Stephen Baxter の世界

 

 久しぶりにハードSFです。 \(^O^)/
って、騒ぐことじゃないかな。でも、もともとこのページは、そういうのを紹介したかったのだから。

 ひと騒ぎしたら、落ち着いた。
さて、ステフン・バクスターです。イギリスの作家です。H.G.ウェルズの「タイム・マシーン」の続編を書いた人、と言えば分かるかな。話題になった時が、ありましたよね。で、ハードSFです。(笑)

 取り上げる作品は、
『時間的無限大』(Timelike Infinity, 1992)、ハヤカワ文庫SF、600円。小野田和子訳です。

 Baxter の世界への入門には、最適の図書だと思うのです。とにかく、SFマインドをくすぐる道具立てのテンコ盛の作品で、最初の僅か60ページも読み進まないうちに、ワームホール、浦島効果によるタイムトラベル、スクワームだとかクワックスだとか、聞き慣れない、異星の知性体による侵略、クォーク・ナゲット、エキゾチック物質、負のエネルギー、不確定性理論、AS(非老化)テクノロジー、スプラインという生体宇宙船、そして、知性を持った液体生物と、それぞれをテーマに、長編が一つずつ書けそうな、アイディアが目白押し、この調子で、一気に結末まで読ませてしまうのだから、SF好きにはたまらない一品なのです。

 さて、この作品は、バクスターの未来史四部作の中の、一篇で、完結篇である「虚空のリング」へと続く、序章的作品と言う位置づけなのだが、その「虚空のリング」が本屋さんで品切れで、まだ読んでいないので、何とも言えないけれど、この作品、十分に単独で堪能できますよ。長さも適当だし、訳もいいし、もう、読み始めたら一気という感じで、(もっとも、通勤の車内でしか読まなかったのだけど)実に快適に読めてしまいます。

 もともと、いつのSFマガジンだったか忘れたけれど、異星上で訳の分からない生物と遭遇して、その体内に取り込まれてしまうのだけれど、それが快適で、実は、その生物の子宮に当たるような部分にしっかり適応してしまう、という短編を読んで、作者も、作品名も覚えていないのだけど、妙に印象に残っていたのです。で、例えば、生体宇宙船の中に入っていく場面(P.56)なんか、その描写だけで、おう!!って、感情移入してしまうのですね。

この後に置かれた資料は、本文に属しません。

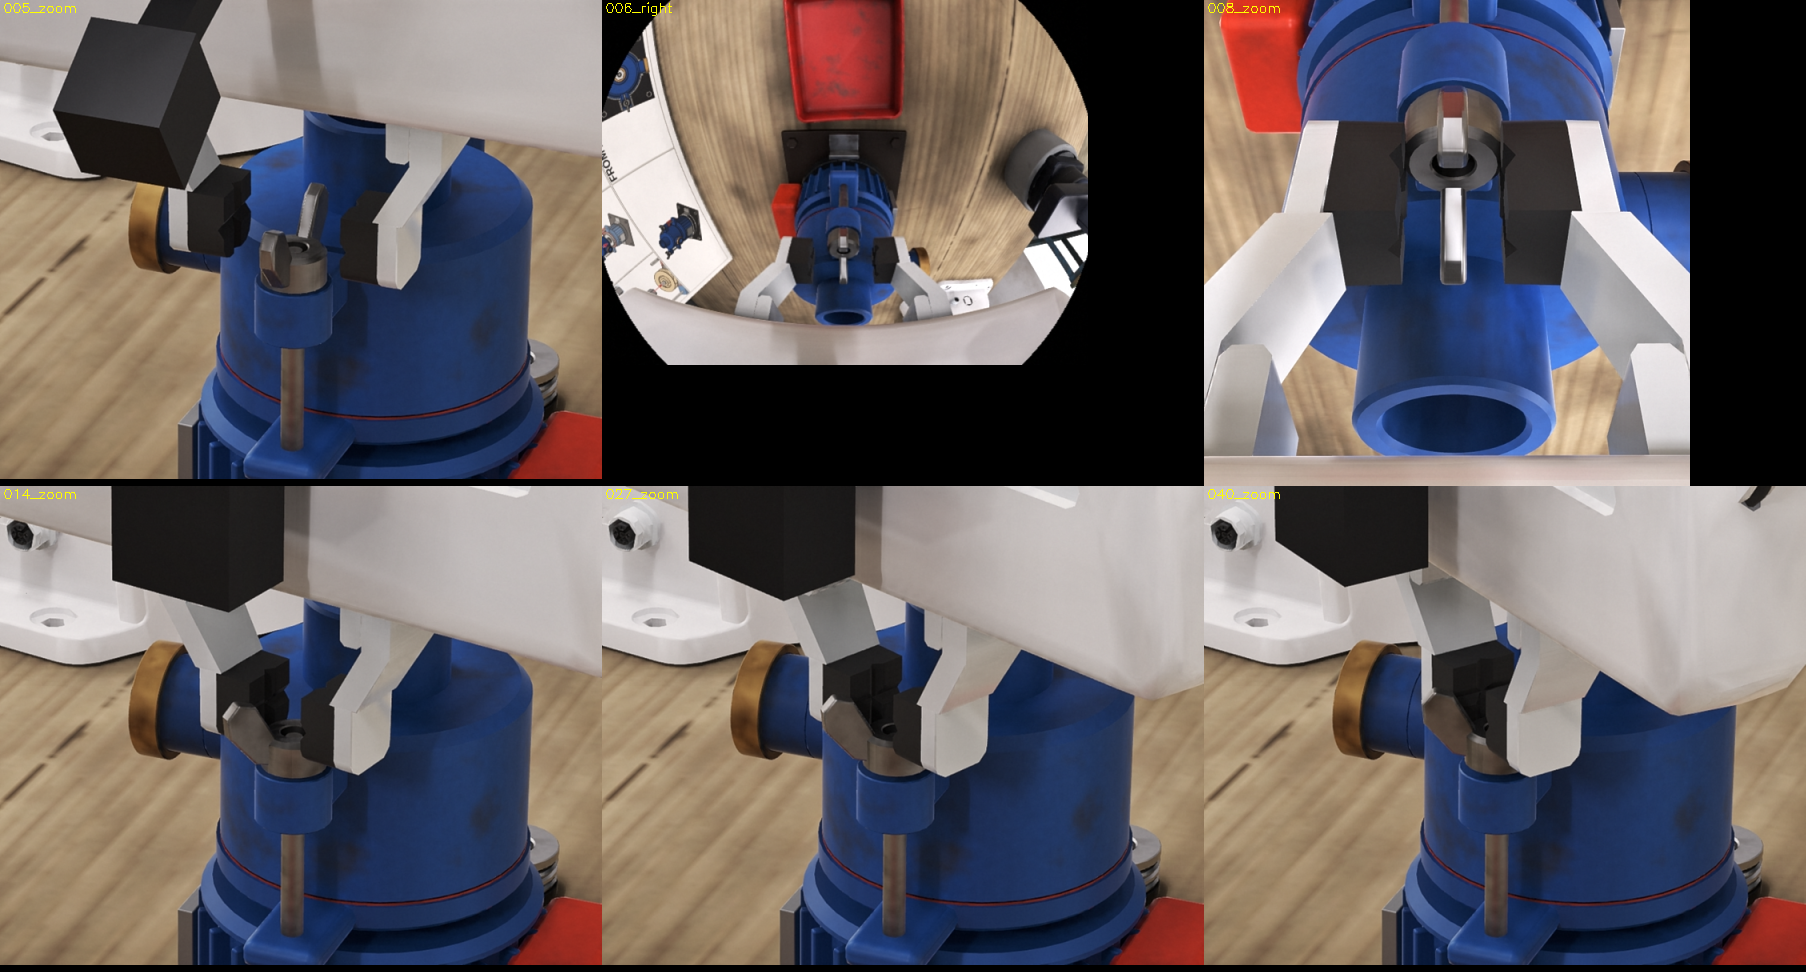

おまけに液体知性体でしょう。これも、むかし、たしかNHKラジオ(しかなかった!)の子供SFシリーズかなんかで、気体生物というのが出てきまして、夢中になりましたものね。こういうワクワク感って、SFを読むときに欠かせないものと思うのですが。悪口を言う人は、なんか、科学的なところばかりが上滑りして、ストーリーと調和できていない、とか言うのですが、読んでて面白いのだから、構やしません。一つには、やはり、訳の良さがあると思うのですが、(小野田さんの他のものも読んでみるかな)作品の構造上のテンポと言うものもあると思います。心地よく読めるという、ね。

 不確定性理論だって、ウィグナーの友人(シュレディンガーの猫の変形理論)について、この本ほど分かりやすい説明には、始めてであった。(だって、後ろの解説よりも、本分のほうが分かりやすいもの)
 これで、次回からは、理科系の人間に、「シュレディンガーの猫」とか言われても、「どの猫?えっ、猫って」とか、どもりながら、焦らないですむ。(^_-) ま、だからと言うわけではないのだけれど、この、どこまでが「虚」で、どこからが「実」だか分からない、一つはまると、すべてがそうなのか、と思えてしまうような、でも、面白すぎる理論の世界、これが好きで、SF病み付きになった。でも、くれぐれも、分かったような気になって、知ったかをしないように、これは自戒です。(この間、ソウヤーのフレームシフトを読んだ後、クォークのことが分かったつもりで、理科系の会話に乗り、大恥をかいたこと、まだ忘れない!)